Regulación de la homeostasis de Ca²⁺ y viabilidad celular por STIM1 en la línea de neuroblastoma SH-SY5Y

Abstract

En esta Tesis Doctoral se ha descrito el papel de STIM1, uno de los principales mediadores de la entrada extracelular de Ca²⁺ (SOCE), en la regulación de la homeostasis de Ca²⁺ y viabilidad celular de la línea de neuroblastoma SH-SY5Y. Para realizar este estudio se ha generado una línea STIM1 knock-out y, por tanto, defectiva en SOCE, mediante el sistema de edición genómica CRISPR/Cas9. Nuestros resultados demuestran que STIM1 no es esencial para la diferenciación de células SH-SY5Y. Sin embargo, se observa una pérdida de viabilidad celular durante la diferenciación de las células deficientes en STIM1. En este sentido, nuestros resultados indican que las células STIM1-KO muestran una mayor expresión y entrada de Ca²⁺ a través del canal Caᵥ1.2, lo cual se traduce en una alteración de la homeostasis de Ca²⁺ intracelular desencadenando una pérdida de la funcionalidad mitocondrial y un incremento de la muerte celular. El silenciamiento génico del canal Caᵥ1.2 logró normalizar la viabilidad y funcionalidad mitocondrial a niveles basales, confirmando que la sobreactivación de Caᵥ1.2 es la principal causa de la muerte celular observada en células STIM1-KO. Por otro lado, nuestros resultados indican que STIM1 es clave en la transferencia de Ca²⁺ entre el retículo endoplasmático y la mitocondria, en un control mediado por el receptor de IP₃ tipo 3. Todo ello permite concluir que STIM1 es clave en el mantenimiento de la homeostasis de Ca²⁺ intracelular y que las células STIM1-KO constituyen un modelo in vitro útil para comprender el papel de STIM1 y la señalización por Ca²⁺ intracelular en la neurodegeneración.

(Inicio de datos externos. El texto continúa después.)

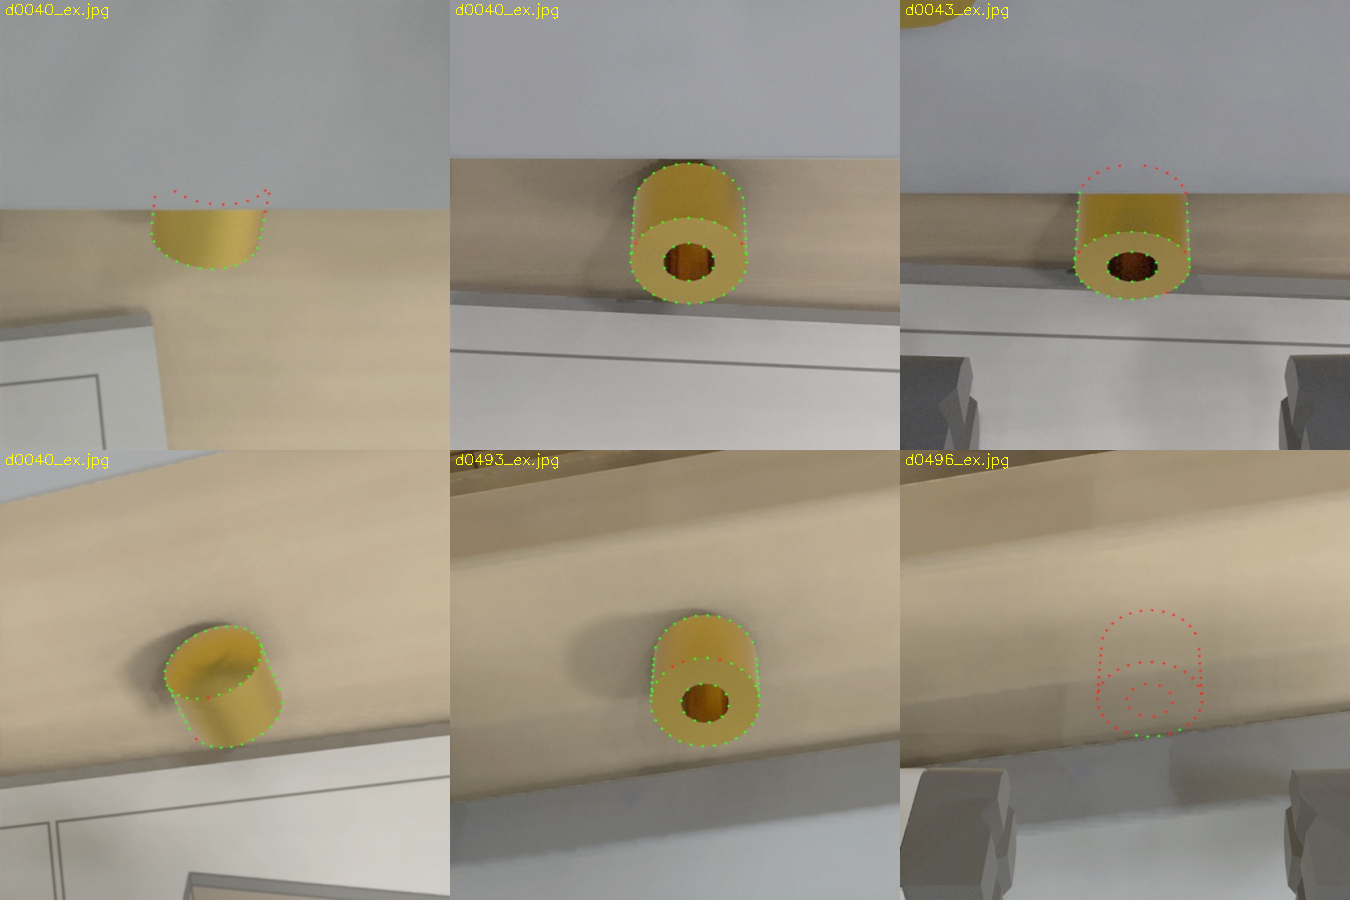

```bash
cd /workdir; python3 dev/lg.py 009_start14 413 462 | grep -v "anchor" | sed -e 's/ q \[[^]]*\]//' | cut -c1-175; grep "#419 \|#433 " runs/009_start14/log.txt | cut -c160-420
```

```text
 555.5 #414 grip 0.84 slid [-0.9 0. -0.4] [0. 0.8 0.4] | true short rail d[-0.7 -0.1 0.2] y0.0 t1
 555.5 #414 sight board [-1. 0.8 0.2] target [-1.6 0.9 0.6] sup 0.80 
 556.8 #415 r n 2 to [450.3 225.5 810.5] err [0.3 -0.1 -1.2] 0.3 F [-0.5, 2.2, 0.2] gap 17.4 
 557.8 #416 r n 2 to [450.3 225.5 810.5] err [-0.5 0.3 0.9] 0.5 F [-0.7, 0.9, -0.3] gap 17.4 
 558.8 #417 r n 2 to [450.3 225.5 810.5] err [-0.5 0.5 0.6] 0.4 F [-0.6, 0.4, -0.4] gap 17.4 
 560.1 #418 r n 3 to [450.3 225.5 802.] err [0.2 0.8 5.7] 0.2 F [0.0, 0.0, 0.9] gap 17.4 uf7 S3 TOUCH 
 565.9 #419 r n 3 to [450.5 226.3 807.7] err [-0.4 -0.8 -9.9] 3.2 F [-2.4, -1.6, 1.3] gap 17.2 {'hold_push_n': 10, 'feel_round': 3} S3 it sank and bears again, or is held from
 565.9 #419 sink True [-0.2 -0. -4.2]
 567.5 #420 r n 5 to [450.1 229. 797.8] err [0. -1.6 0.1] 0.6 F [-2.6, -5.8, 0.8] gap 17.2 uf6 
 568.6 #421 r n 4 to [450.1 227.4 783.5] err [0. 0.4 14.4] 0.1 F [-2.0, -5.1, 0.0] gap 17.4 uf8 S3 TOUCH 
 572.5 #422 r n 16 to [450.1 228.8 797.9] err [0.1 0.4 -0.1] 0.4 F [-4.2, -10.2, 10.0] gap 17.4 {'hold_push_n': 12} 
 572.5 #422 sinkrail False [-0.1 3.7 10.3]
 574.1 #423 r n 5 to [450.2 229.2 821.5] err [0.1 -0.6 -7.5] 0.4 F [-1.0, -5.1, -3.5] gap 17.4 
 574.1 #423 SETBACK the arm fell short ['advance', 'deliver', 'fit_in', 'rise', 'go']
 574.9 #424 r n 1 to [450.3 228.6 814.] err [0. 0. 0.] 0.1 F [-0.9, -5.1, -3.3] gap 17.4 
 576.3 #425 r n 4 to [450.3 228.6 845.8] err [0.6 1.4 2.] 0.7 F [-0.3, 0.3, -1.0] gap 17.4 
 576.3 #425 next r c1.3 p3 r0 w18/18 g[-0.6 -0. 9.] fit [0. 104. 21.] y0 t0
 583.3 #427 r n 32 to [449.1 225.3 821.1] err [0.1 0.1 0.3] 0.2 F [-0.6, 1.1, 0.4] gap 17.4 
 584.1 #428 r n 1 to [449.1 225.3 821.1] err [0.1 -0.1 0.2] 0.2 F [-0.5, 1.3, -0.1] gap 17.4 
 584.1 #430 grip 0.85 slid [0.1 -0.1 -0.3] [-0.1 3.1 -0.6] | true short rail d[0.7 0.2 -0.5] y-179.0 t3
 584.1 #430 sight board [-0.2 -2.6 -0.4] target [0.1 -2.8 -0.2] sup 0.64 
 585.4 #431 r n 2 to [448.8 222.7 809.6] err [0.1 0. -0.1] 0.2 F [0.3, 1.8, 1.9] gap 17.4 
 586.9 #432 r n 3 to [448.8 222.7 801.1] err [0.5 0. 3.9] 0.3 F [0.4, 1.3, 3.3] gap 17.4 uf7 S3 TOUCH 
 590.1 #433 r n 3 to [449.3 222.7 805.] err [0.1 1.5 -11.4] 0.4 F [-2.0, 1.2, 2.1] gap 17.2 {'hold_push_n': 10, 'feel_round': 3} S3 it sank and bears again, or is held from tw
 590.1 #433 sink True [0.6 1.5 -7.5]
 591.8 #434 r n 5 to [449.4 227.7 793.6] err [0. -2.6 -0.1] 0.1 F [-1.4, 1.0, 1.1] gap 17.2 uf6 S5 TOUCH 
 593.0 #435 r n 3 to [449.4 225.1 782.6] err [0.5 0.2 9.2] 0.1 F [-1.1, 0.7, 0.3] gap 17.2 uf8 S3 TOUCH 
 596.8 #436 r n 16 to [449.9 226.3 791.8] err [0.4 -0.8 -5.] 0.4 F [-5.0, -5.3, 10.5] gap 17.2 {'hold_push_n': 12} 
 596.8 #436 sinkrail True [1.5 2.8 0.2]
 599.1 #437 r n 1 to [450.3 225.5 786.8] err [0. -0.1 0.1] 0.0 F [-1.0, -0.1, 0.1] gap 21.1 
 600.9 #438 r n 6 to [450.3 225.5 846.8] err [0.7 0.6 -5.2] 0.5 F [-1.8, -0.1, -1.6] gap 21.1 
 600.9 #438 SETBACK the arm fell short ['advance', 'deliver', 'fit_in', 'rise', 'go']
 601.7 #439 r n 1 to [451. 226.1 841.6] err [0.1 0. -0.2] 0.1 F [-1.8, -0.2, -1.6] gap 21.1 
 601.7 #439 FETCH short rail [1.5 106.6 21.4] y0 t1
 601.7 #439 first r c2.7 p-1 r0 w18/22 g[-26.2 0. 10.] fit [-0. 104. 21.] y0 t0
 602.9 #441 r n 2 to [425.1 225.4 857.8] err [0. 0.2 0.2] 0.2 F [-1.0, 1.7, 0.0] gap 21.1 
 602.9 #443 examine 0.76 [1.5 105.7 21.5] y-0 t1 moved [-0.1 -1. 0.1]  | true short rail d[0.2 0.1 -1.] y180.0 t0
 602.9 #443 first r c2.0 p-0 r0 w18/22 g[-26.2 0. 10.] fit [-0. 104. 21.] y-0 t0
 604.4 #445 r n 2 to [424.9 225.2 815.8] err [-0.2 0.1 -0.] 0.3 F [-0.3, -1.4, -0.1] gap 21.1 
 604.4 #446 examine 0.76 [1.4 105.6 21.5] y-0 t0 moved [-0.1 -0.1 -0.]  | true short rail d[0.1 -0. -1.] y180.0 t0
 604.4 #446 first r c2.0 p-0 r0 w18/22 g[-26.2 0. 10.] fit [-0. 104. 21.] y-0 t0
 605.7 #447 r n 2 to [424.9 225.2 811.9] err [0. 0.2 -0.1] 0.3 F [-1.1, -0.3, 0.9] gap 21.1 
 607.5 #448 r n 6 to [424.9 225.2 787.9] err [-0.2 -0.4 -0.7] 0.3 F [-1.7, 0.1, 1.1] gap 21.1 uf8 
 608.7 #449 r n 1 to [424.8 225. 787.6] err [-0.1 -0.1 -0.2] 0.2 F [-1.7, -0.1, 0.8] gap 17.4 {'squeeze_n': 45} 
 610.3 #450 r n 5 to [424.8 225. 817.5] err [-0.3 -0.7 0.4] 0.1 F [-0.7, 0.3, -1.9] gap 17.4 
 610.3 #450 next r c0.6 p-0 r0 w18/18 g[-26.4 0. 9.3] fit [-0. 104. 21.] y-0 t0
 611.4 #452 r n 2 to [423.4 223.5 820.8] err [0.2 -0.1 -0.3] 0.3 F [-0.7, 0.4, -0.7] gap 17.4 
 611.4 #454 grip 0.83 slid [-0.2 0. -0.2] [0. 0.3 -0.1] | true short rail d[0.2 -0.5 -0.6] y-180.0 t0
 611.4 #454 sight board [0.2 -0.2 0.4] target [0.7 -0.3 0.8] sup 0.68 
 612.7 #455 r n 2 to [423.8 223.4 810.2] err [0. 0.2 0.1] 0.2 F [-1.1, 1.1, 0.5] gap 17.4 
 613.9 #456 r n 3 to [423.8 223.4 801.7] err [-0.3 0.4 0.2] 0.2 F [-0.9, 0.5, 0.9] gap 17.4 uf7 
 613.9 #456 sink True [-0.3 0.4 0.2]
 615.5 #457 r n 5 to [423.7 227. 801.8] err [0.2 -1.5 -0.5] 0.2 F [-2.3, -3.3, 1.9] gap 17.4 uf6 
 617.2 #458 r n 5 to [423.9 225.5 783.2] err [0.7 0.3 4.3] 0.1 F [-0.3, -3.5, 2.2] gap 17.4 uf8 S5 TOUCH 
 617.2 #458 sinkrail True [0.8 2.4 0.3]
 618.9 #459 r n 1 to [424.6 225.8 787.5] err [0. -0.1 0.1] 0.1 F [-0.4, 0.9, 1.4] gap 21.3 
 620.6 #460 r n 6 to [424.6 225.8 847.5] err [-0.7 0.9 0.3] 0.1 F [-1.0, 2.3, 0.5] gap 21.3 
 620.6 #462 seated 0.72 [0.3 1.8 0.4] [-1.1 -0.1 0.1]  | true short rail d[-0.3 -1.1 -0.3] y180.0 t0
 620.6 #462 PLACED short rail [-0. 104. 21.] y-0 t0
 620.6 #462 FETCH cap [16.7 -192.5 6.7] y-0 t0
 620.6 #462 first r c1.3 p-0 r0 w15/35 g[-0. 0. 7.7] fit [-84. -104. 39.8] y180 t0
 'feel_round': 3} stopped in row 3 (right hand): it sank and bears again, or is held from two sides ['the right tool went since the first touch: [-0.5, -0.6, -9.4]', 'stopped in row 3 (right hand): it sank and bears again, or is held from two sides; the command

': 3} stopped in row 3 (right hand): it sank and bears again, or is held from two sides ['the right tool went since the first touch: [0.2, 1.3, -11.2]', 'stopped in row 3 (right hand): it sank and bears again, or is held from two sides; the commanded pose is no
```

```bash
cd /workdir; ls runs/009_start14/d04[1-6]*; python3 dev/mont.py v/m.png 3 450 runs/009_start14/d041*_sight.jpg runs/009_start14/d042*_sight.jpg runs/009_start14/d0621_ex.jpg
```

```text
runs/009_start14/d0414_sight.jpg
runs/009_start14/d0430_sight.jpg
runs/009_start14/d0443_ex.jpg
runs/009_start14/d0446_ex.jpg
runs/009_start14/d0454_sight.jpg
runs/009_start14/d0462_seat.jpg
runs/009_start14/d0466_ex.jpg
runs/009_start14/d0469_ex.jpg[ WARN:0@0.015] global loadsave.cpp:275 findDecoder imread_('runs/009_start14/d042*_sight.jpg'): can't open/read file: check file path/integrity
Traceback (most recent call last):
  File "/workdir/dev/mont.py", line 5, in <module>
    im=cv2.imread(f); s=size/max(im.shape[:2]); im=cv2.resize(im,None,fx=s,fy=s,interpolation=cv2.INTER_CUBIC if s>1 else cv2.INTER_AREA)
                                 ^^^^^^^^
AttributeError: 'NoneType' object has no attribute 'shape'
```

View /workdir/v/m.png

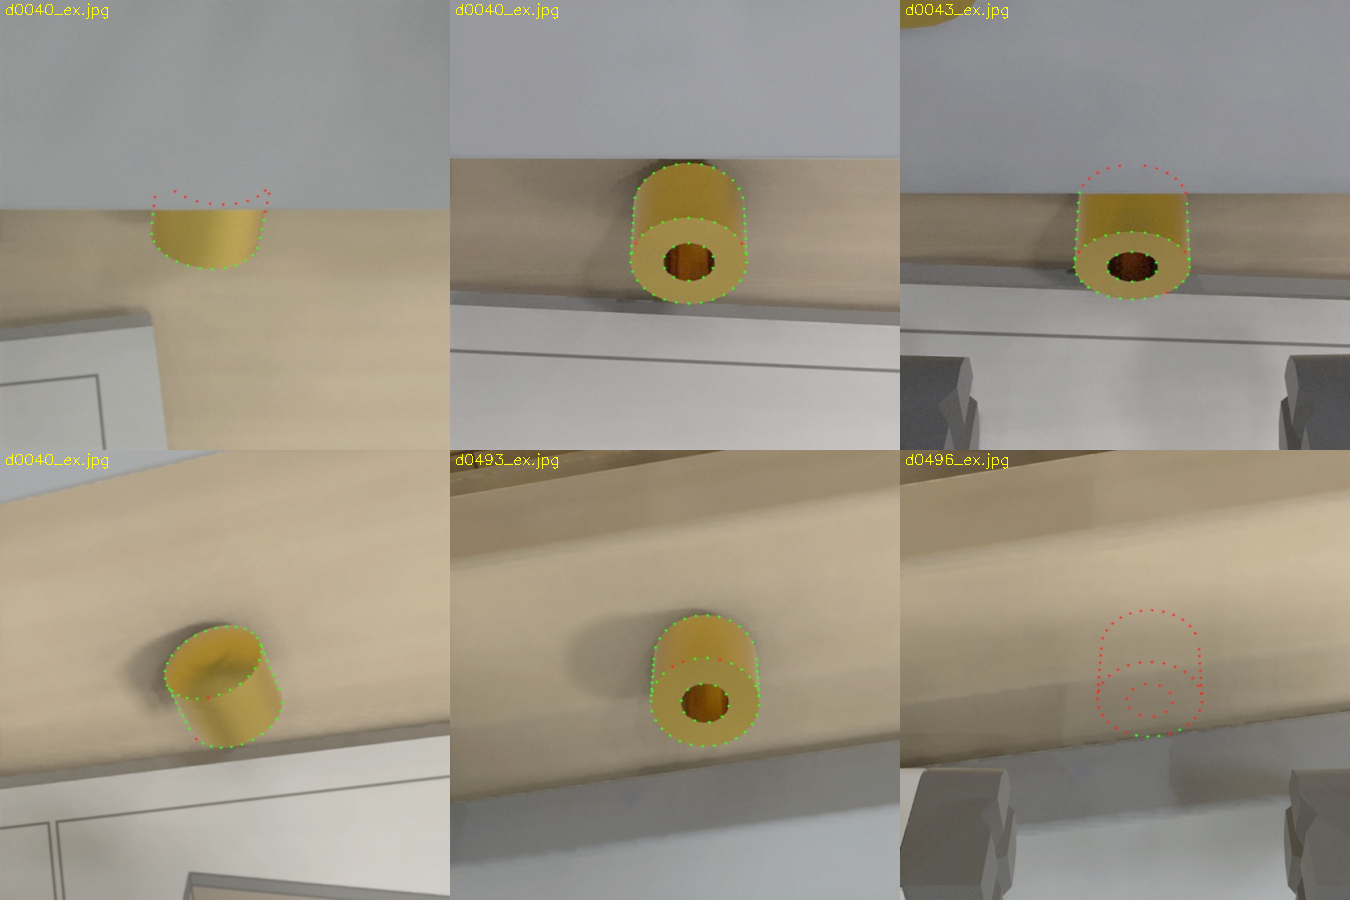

The role of STIM1, one of the main mediators of the extracelular entry of Ca²⁺ (SOCE), in the regulation of Ca²⁺ homeostasis and cell viability of the SH-SY5Y neuroblastoma line, has been described in this Doctoral Thesis. To carry out this study, a STIM1 knock-out and therefore a SOCE-defective cell line has been generated using the CRISPR/Cas9 genomic editing system. Our results show that STIM1 is not essential for SH-SY5Y cell differentiation. However, a loss of cell viability is observed during differentiation of STIM1- deficient cells. In this regard, our results indicate that STIM1-KO cells show a greater expression and Ca²⁺ entry through the Caᵥ1.2 channel, which leads to an alteration of the intracellular Ca²⁺ homeostasis, triggering a loss of mitochondrial functionality and an increase in cell death. Gene silencing of the Caᵥ1.2 channel normalised mitochondrial viability and functionality, confirming that the upregulation of Caᵥ1.2 is the main cause of cell death observed in STIM1-KO cells. On the other hand, our results indicate that STIM1 is a key regulator in the transfer of Ca²⁺ between the endoplasmic reticulum and the mitochondria, a role mediated by the IP3 type 3 receptor. All this allows us to conclude that STIM1 shows a key role in the maintenance of intracellular Ca²⁺ homeostasis and that STIM1-KO cells constitute a useful in vitro model to understand the role of STIM1 and intracellular Ca²⁺ signalling in neurodegeneration.